「寛容」と言う概念のベースには、「ネガティブ・ケイパビリティ」の考え方があると書いてみました。しかしもう一つ大切な概念があります。それは「共感」です。共感もまだネガティブ・ケイパビリティ」なしには考えられません。
韓国の精神科医イ・ホコンは、「人間の最高の財産はエンパシー(共感)である」と述べています。
人は生物として共感の土台に恵まれていますが、それをもっと強くするために不断の教育と努力が必要だと言うことです。
寛容が不足すると、共感も失われます。そして行き着く先は「戦争」です。そうなる前に、対立する相手との「共感」を築いていきましょう。しかしそれはとても難しいことです。
しかし緊張をはらんだ人間関係の中にこそ、共感は必要なんです。
私たちは敵対する相手には、共感しないような構えを作っています。「うかつに共感したら負けだ」「あんなひどい奴は許すわけにはいかない」と考えているのかもしれません。
これほど敵対する相手への共感は難しいのです。あなたは相手に怒りを感じているでしょうし、相手をやっつけることしか頭にないのかもしれません。相手の言うことはすぺて訳の分からないものに感じるかもしれません。
しかしそんな時だからこそ、しばしの間でいいですから、相手の視点に立ってみましょう。其れはとても勇気のいることかもしれません。しかしこれだけは覚えておいてください。相手に共感することは、あなたの正当性を否定するものではありません。
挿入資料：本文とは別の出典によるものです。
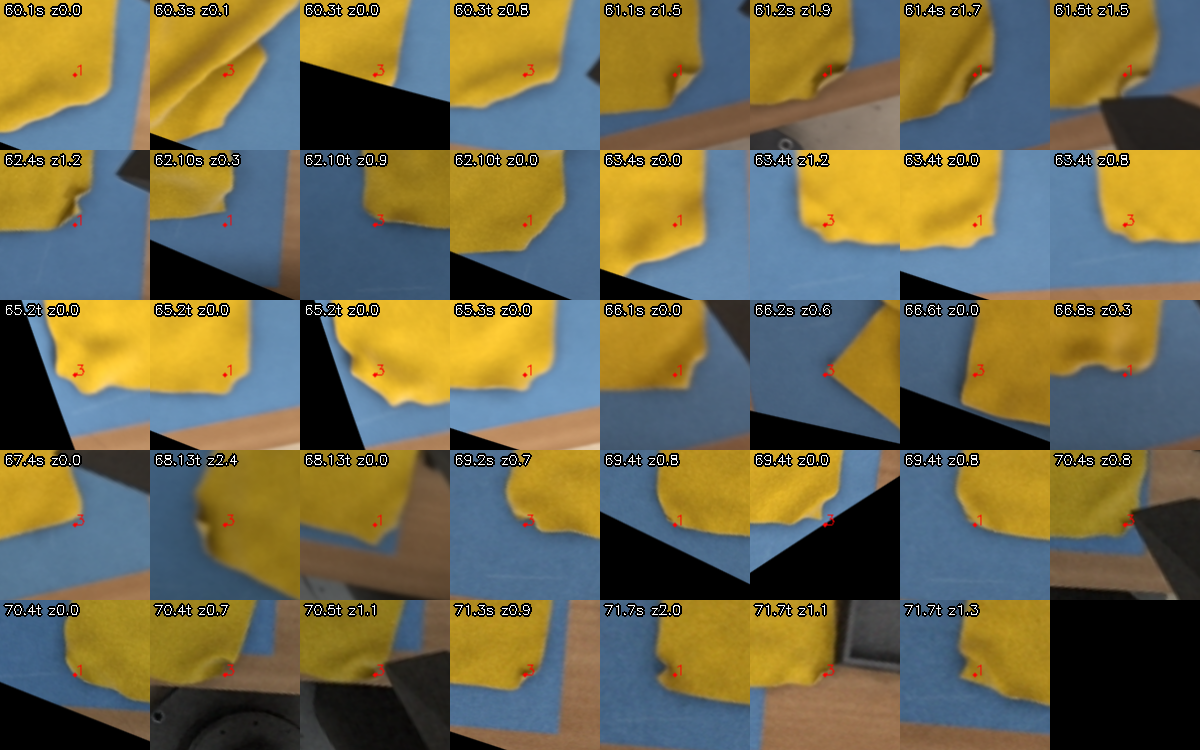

ある男性は妻から、「お金が足りない、節約してね」と言われています。そういわれると自分の稼ぎが少ないのを指摘されているようで、とても不快になります。俺は一生懸命家族のために働いているんだ、なんでそんなことを言われなくちゃならないんだ。と言う思いでいっぱいだから、つい妻と言い争ってしまいます。
けれどもこの男性はあるカウンセラーからアドバイスを受け、妻の視点に立ってありのままの妻の気持ちに寄り添うようにしてみました。
するといつもの妻の「お金が無い」と言う訴えに、妻が感じている子供たちや良心の将来についての不安が、初めて伝わってきたのです。
そこで彼は、「そうか、将来のことが不安で、お金のことが心配になってくるんだな。でも何とかなるよ。僕も節約してみるからさ」と素直に言うことが出来たのです。
この時妻から帰ってきた反応は、驚くべきものでした。
「あなたを責めるつもりはなかったの。私余裕が無くて、お金のことばかり言ってしまって、・・・ごめんなさい」
彼はこの言葉に心を動かされたのでした。